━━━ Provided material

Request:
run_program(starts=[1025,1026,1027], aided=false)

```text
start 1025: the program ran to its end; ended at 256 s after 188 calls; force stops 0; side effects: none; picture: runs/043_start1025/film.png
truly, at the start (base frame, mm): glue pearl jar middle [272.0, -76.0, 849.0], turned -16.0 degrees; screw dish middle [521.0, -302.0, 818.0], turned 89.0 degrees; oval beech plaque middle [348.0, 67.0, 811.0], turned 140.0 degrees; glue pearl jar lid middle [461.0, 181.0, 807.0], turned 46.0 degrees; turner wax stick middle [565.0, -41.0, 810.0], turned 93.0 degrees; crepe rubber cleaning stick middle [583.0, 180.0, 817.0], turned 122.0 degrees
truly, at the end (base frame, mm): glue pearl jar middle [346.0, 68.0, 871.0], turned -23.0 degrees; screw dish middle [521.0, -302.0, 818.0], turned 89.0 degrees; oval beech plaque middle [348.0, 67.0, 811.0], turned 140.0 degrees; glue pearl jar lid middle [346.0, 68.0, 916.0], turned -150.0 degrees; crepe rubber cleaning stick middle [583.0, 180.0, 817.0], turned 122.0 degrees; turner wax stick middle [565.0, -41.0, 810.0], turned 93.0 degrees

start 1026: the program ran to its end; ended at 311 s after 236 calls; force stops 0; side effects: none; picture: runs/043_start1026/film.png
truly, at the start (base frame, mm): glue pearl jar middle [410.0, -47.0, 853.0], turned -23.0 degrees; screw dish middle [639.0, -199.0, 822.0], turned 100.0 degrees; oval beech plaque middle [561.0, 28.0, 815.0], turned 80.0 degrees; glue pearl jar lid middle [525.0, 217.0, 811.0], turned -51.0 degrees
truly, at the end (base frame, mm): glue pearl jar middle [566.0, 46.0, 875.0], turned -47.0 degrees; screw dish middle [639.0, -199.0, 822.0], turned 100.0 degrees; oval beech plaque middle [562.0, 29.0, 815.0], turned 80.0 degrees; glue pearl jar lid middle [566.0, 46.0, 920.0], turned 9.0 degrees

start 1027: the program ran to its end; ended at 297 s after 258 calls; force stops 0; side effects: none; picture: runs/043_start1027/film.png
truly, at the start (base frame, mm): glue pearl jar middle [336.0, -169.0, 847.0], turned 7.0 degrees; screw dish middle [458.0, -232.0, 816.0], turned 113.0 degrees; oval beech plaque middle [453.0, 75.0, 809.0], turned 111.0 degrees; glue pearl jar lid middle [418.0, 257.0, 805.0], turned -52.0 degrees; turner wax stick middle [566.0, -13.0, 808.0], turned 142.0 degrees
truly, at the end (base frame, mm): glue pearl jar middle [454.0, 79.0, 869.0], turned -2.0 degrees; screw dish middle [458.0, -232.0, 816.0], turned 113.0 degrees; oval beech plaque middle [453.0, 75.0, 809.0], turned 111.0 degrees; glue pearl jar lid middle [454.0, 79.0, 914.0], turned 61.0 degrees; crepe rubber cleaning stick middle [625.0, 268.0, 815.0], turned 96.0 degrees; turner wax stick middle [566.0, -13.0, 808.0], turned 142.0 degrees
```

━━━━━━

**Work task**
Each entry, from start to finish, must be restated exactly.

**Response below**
Request:
run_program(starts=[1025,1026,1027], aided=false)

```text
start 1025: the program ran to its end; ended at 256 s after 188 calls; force stops 0; side effects: none; picture: runs/043_start1025/film.png
truly, at the start (base frame, mm): glue pearl jar middle [272.0, -76.0, 849.0], turned -16.0 degrees; screw dish middle [521.0, -302.0, 818.0], turned 89.0 degrees; oval beech plaque middle [348.0, 67.0, 811.0], turned 140.0 degrees; glue pearl jar lid middle [461.0, 181.0, 807.0], turned 46.0 degrees; turner wax stick middle [565.0, -41.0, 810.0], turned 93.0 degrees; crepe rubber cleaning stick middle [583.0, 180.0, 817.0], turned 122.0 degrees
truly, at the end (base frame, mm): glue pearl jar middle [346.0, 68.0, 871.0], turned -23.0 degrees; screw dish middle [521.0, -302.0, 818.0], turned 89.0 degrees; oval beech plaque middle [348.0, 67.0, 811.0], turned 140.0 degrees; glue pearl jar lid middle [346.0, 68.0, 916.0], turned -150.0 degrees; crepe rubber cleaning stick middle [583.0, 180.0, 817.0], turned 122.0 degrees; turner wax stick middle [565.0, -41.0, 810.0], turned 93.0 degrees

start 1026: the program ran to its end; ended at 311 s after 236 calls; force stops 0; side effects: none; picture: runs/043_start1026/film.png
truly, at the start (base frame, mm): glue pearl jar middle [410.0, -47.0, 853.0], turned -23.0 degrees; screw dish middle [639.0, -199.0, 822.0], turned 100.0 degrees; oval beech plaque middle [561.0, 28.0, 815.0], turned 80.0 degrees; glue pearl jar lid middle [525.0, 217.0, 811.0], turned -51.0 degrees
truly, at the end (base frame, mm): glue pearl jar middle [566.0, 46.0, 875.0], turned -47.0 degrees; screw dish middle [639.0, -199.0, 822.0], turned 100.0 degrees; oval beech plaque middle [562.0, 29.0, 815.0], turned 80.0 degrees; glue pearl jar lid middle [566.0, 46.0, 920.0], turned 9.0 degrees

start 1027: the program ran to its end; ended at 297 s after 258 calls; force stops 0; side effects: none; picture: runs/043_start1027/film.png
truly, at the start (base frame, mm): glue pearl jar middle [336.0, -169.0, 847.0], turned 7.0 degrees; screw dish middle [458.0, -232.0, 816.0], turned 113.0 degrees; oval beech plaque middle [453.0, 75.0, 809.0], turned 111.0 degrees; glue pearl jar lid middle [418.0, 257.0, 805.0], turned -52.0 degrees; turner wax stick middle [566.0, -13.0, 808.0], turned 142.0 degrees
truly, at the end (base frame, mm): glue pearl jar middle [454.0, 79.0, 869.0], turned -2.0 degrees; screw dish middle [458.0, -232.0, 816.0], turned 113.0 degrees; oval beech plaque middle [453.0, 75.0, 809.0], turned 111.0 degrees; glue pearl jar lid middle [454.0, 79.0, 914.0], turned 61.0 degrees; crepe rubber cleaning stick middle [625.0, 268.0, 815.0], turned 96.0 degrees; turner wax stick middle [566.0, -13.0, 808.0], turned 142.0 degrees
```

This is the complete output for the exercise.